Ogni anno torna in mente il nome di alcuni giornalisti italiani che, in quanto stampa estera negli Stati Uniti, votano per i Golden Globe, e dunque ci si ricorda che non bisognerebbe prendere troppo sul serio quelle sferette dorate. Finisce che comunque li si guarda, li si commenta, li si posta (stavolta meno, il day after ci si è svegliati con la morte di David Bowie). Lo si fa un po’ perché va così da sempre, e non vorremo mica cambiare le abitudini, un po’ perché si confida nella civiltà altrui che ci ha appena raccontato Checco Zalone: esisterà pure un giornalista norvegese che sa l’inglese, vede i film e vota assennatamente.

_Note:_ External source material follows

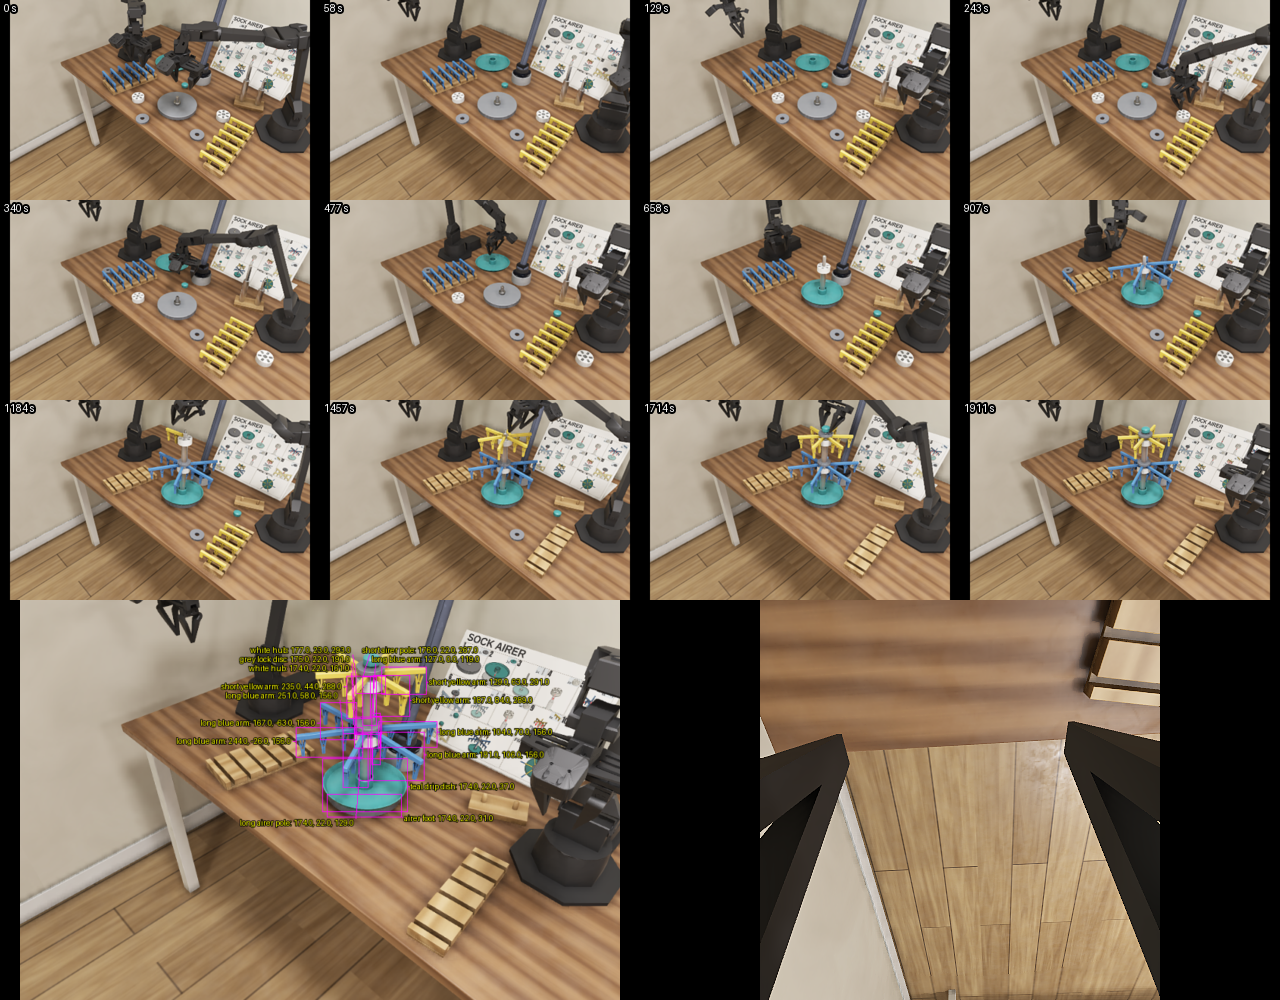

Va poi sempre come da previsione per ogni annata che dio manda in terra, senza alcun margine di sorpresa. Ci sono i monologhisti irriverenti, come scriveranno poi i commentatori, che aprono lo spettacolo: anche stavolta c’era Ricky Gervais, che ha irriverentemente (appunto) citato el Chapo e Caitlyn Jenner e le fregole sulla parità di salario a Hollywood. Ci sono i vestiti sempre brutti, i siparietti brillanti, i globi a film scarsi, i telefilm premiati che sono sempre i più sopravvalutati (quest’anno Mr. Robot, miglior serie drammatica) ma che al contempo fanno sentire gli americani ogni volta un po’ più colti, e se glielo dice qualche europeo o terzomondista sono ancora più contenti. C’è sempre la stessa roba, ma i Golden Globe cadono così strategicamente, nel pieno della cosiddetta Awards Season (“stagione dei premi”, tradotto per la nostra stampa a Los Angeles) e a pochi giorni dall’annuncio delle candidature ai successivi premi Oscar (questo giovedì; la cerimonia sarà il 28 febbraio), da meritarsi tutti i fondi, i blog, i tweet, la fashion police di questa terra.
L’importante è sospendere per qualche ora l’incredulità, dimenticare che in passato sono stati candidati ai Globe titoli ignobili
L’importante è sospendere per qualche ora l’incredulità, dimenticare che in passato sono stati candidati ai Globe titoli ignobili pur di aver garantito un buon red carpet. Nulla batterà il caso The Tourist, nominato come miglior film commedia/musical (la doppia categoria – l’altra è «drama» – e di conseguenza il doppio numero di star candidabili spesso a muzzo è un altro dei nonsensi del premio) e per le interpretazioni di Johnny Depp e Angelina Jolie. Che, siamo tutti d’accordo, bastano da soli a rendere rilevante qualunque tappeto rosso, ma The Tourist era, senza troppi giri di parole, un film di merda.
L’importante è sospendere l’incredulità, dimenticare che quest’anno Lady Gaga ha vinto come «miglior attrice in una miniserie o film tv» per il tremendo American Horror Story: Hotel, maledetto il giorno che Hollywood ha incontrato Ryan Murphy. La signorina è volenterosa, ha detto nel discorso di ringraziamento che il suo sogno era fare l’attrice e non la cantante/autoinstallazione, ma si capisce che il premio vale più per le foto e i titoli generati a catena che per il vero contributo alla storia della televisione, altrimenti da noi Manuela Arcuri avrebbe dovuto vincere tutto.